Pacôme Thiellement, La victoire des Sans Roi, Puf, 2017, p. 63
Cet extrait de Pacôme Thiellement illustre bien une des singularités de son approche : dans cette discussion, qui paraîtra sans doute obscure à beaucoup, autour des textes bibliques, où il oppose la vision gnostique, dite des Sans Roi, à la conception chrétienne traditionnelle, il prend comme exemple une œuvre cinématographique (Rashomon) et une série télévisée (Lost). Ce n'est pas un hasard : pour lui "la culture pop (pop music, science-fiction, série télévisée)" n'est autre que "la variable d'ajustement entre la divinité et nous".
Il cite plus loin Ibn Arabi, le grand mystique andalou musulman : "Les gnostiques n'entendent ni poème, ni allégorie, ni panégyriques, ni propos galants, sans que Dieu se présente à travers le voile des formes." Mais c'est pour préciser que la divinité ne s'exprime pas pleinement dans toutes les formes : "Elle est présente partout, certes, mais les formes qui permettent son épanouissement le plus sensible, ce sont les formes populaires -celles qu'on a appelé "mineures". Parce que la divinité n'est jamais aussi pleinement présente que dans ce que nous aimons. Et ce que nous aimons doit nécessairement nous apparaître non comme une expression de la force, mais de la fragilité." (p. 176)
Une autre idée phare apparaît ici : la divinité n'a rien à voir avec le Dieu tout-puissant des théologies ordinaires, la divinité est tout au contraire le plus faible des êtres possibles. Il faut penser le gnostique, écrit Pacôme Thiellement, comme l'acteur burlesque, "de Buster Keaton jusqu'à Jim Carrey, de Charlie Chaplin jusqu'à Pierre Richard : tout ce qui fait le fond de son malheur - sa malchance, sa maladresse, sa distraction - est ce qui le rend gracieux aux yeux des spectateurs.

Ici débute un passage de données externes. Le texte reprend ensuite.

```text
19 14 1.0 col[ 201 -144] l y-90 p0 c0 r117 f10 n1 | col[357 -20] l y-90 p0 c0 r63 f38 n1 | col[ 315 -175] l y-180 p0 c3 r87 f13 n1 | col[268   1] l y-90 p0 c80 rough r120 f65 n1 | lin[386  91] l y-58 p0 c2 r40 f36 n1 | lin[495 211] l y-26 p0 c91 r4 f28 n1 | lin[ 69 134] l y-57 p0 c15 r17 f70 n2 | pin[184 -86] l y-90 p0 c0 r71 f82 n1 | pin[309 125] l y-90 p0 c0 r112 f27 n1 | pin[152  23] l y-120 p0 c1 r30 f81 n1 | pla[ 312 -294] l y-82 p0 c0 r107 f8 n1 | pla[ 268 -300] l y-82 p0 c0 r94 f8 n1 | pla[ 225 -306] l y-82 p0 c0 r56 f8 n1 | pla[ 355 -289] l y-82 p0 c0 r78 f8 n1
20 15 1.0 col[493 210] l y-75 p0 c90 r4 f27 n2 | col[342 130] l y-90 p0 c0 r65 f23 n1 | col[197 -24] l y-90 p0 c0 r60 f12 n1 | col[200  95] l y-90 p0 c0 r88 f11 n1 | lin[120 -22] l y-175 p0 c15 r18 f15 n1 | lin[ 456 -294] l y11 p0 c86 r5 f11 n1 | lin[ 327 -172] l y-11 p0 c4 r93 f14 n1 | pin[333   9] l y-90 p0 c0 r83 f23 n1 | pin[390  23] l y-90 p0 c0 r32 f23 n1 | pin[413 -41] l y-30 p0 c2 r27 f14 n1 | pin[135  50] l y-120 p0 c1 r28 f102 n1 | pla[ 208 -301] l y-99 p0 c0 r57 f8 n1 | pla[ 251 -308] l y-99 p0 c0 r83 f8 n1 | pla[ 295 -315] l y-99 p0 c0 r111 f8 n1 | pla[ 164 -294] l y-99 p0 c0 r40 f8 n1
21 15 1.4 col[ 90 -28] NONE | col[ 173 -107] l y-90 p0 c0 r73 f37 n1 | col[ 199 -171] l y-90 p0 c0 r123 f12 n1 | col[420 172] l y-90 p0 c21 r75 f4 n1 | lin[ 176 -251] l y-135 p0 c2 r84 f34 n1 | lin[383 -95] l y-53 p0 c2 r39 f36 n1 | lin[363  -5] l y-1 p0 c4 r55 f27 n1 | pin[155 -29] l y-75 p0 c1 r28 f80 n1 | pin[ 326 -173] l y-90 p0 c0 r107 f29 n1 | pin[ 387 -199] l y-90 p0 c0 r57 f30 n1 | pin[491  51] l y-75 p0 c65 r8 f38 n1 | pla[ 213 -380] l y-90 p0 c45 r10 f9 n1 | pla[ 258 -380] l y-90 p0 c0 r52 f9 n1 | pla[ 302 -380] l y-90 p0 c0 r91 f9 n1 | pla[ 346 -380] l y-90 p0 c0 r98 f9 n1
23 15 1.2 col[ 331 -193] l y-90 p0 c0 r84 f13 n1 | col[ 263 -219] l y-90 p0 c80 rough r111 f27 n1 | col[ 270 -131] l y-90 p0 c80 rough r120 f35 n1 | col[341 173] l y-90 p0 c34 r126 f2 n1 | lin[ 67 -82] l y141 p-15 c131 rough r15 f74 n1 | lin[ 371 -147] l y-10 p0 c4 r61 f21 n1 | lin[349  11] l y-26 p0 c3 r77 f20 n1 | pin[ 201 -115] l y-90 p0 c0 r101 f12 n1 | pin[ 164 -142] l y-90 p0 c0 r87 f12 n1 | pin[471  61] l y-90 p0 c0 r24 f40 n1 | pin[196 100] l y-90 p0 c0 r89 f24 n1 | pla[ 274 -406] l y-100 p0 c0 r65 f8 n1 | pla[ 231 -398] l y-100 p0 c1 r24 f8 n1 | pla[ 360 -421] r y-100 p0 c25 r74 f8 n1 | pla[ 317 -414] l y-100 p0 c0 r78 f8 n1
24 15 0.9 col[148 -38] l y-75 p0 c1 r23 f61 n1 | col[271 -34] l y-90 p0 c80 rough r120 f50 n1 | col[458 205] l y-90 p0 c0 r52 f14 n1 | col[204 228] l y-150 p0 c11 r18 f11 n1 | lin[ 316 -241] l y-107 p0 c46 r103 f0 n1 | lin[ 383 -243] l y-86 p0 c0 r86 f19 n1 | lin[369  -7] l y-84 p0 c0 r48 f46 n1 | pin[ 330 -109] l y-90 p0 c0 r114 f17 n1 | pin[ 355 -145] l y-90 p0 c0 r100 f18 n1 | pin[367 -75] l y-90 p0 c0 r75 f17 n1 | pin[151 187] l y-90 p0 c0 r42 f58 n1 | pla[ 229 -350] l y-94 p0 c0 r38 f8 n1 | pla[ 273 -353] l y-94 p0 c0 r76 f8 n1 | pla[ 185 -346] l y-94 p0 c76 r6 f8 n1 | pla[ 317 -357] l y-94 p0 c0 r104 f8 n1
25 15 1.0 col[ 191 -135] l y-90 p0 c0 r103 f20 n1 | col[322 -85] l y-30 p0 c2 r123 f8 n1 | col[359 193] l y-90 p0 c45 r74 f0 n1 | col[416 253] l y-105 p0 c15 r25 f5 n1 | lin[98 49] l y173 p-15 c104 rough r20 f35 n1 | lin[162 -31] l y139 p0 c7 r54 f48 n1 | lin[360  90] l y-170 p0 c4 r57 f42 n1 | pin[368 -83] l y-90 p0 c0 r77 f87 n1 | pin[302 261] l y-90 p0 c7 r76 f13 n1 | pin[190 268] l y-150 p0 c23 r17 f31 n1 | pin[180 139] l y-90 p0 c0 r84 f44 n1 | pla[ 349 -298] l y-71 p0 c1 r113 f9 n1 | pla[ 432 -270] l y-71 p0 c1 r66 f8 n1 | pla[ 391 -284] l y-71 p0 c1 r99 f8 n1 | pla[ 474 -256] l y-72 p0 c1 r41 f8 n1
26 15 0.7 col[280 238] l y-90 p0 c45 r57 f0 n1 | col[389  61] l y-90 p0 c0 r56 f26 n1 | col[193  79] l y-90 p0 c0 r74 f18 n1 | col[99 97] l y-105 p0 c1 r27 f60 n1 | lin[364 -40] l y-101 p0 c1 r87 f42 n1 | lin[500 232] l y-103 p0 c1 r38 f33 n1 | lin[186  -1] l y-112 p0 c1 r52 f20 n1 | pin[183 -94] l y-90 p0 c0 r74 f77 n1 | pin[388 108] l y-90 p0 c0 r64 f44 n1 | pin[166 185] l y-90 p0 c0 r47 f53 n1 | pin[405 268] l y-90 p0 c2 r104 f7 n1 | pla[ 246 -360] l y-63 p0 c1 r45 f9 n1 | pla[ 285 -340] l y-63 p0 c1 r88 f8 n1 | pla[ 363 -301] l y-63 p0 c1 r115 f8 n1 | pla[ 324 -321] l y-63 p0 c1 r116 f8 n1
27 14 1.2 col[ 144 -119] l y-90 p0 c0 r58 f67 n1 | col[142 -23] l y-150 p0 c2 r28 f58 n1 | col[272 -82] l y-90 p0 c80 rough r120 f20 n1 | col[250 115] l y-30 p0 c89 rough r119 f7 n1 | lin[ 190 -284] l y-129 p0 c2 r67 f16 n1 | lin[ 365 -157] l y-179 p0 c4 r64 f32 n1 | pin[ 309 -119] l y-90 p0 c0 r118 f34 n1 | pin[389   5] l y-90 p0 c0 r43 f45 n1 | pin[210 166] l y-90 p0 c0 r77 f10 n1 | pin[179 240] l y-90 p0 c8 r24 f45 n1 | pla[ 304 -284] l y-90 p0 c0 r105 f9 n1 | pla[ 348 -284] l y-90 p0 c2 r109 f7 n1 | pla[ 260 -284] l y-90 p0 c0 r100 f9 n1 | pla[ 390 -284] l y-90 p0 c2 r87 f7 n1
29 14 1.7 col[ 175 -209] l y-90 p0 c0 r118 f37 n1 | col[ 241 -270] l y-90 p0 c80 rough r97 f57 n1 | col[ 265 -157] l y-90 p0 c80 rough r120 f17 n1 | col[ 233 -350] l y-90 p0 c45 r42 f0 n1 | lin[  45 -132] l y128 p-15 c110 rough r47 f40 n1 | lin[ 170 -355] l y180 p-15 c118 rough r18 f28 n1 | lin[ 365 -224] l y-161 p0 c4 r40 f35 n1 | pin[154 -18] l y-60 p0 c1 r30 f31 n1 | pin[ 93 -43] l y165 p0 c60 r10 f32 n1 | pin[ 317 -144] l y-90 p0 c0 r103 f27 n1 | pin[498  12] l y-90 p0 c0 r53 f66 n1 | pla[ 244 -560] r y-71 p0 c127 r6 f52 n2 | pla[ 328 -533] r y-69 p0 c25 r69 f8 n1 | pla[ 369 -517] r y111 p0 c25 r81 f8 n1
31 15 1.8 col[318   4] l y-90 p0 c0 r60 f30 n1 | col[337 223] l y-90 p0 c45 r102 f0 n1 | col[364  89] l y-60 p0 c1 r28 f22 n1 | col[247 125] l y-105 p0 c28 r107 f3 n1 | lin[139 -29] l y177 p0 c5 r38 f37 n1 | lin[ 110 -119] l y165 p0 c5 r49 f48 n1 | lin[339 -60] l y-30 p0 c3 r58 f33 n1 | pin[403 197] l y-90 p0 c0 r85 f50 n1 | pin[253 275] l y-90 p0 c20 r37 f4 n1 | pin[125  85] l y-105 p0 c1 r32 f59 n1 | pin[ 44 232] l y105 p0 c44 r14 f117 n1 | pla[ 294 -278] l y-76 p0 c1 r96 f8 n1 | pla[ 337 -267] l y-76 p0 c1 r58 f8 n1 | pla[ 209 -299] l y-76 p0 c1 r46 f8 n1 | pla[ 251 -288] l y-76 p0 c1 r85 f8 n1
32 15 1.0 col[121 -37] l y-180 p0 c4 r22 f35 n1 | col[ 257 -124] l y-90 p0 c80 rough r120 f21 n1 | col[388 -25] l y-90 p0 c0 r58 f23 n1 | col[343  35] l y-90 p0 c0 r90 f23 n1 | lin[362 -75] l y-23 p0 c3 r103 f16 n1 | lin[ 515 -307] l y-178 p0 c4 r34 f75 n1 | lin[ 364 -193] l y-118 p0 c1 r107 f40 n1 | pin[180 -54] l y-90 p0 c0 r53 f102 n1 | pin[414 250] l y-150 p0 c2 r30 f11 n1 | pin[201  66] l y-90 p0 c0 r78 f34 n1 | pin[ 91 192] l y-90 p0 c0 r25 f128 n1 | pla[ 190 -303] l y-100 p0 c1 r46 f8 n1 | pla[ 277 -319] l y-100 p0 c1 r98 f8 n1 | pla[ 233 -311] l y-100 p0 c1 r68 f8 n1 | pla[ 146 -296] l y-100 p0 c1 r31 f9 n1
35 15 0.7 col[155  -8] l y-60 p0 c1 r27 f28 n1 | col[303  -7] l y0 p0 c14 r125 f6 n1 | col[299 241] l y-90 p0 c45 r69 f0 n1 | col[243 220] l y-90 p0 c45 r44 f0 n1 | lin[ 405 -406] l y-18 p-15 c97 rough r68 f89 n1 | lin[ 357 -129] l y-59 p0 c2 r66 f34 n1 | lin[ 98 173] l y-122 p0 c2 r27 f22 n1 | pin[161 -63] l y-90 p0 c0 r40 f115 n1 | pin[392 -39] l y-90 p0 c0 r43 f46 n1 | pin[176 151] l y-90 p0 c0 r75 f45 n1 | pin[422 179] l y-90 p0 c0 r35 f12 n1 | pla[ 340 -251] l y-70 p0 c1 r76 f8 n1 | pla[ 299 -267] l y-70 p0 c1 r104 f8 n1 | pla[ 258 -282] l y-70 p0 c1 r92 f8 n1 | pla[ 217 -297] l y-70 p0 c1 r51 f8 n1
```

Ce n'est pas une malédiction que d'être maladroit et distrait, mais un signe d'élection. Ce ne sont jamais les "forts" que le spectateur aime, ce sont les éclopés. La véritable divinité voit l'homme de la même façon : ce qu'elle estime gracieux ce sont ses maladresses, ses malchances, sa fragilité, sa timidité, ses bégaiements et ses trébuchements."(p. 174)
Alors les éclopés, les maladroits, les maudits, ils sont, oui, nombreux dans la liste qu'il donne à la page suivante, à la tête de ces œuvres qu'il juge légitime "de lire en nous-mêmes, comme événements de notre âme ": L’Évangile de Jean, les textes manichéens, Sohrawardi, Ibn Arabi, Rûmî, Baruch Spinoza, Wiliam Blake, Gérard de Nerval, Charles Baudelaire, Isidore Ducasse, Alfred Jarry, René Daumal, Simone Weil, Philip K. Dick, la série Lost ou les chansons des Beatles.
La série Lost encore citée ici le sera une troisième fois, page 204, où l'écrivain affirme que l'on doit penser aux trois énoncés Sans Roi qui concluent la série : "Remember", "Let go" et "Move on". " Soit, en termes plus proches de ceux de la Bibliothèque de Nag Hammadi : "Souvenez-vous de votre véritable nature" ; "Laissez être" et "Soyez passant". "
Le hic c'est que je n'ai jamais vu cette série. Non par dédain (aucune réticence chez moi devant la culture pop dont j'ai abondamment pratiqué certaines formes), mais plutôt parce que l'occasion ne s'est pas présentée, par manque de curiosité sans doute également. L'idée que ce ne soit pas seulement un divertissement est maintenant très stimulante. Ni une ni deux, j'ai acheté dans la foulée de ma lecture la saison 1 de Lost. Je peux d'ores et déjà dire que je n'ai pas été déçu, mais on en parle la prochaine fois.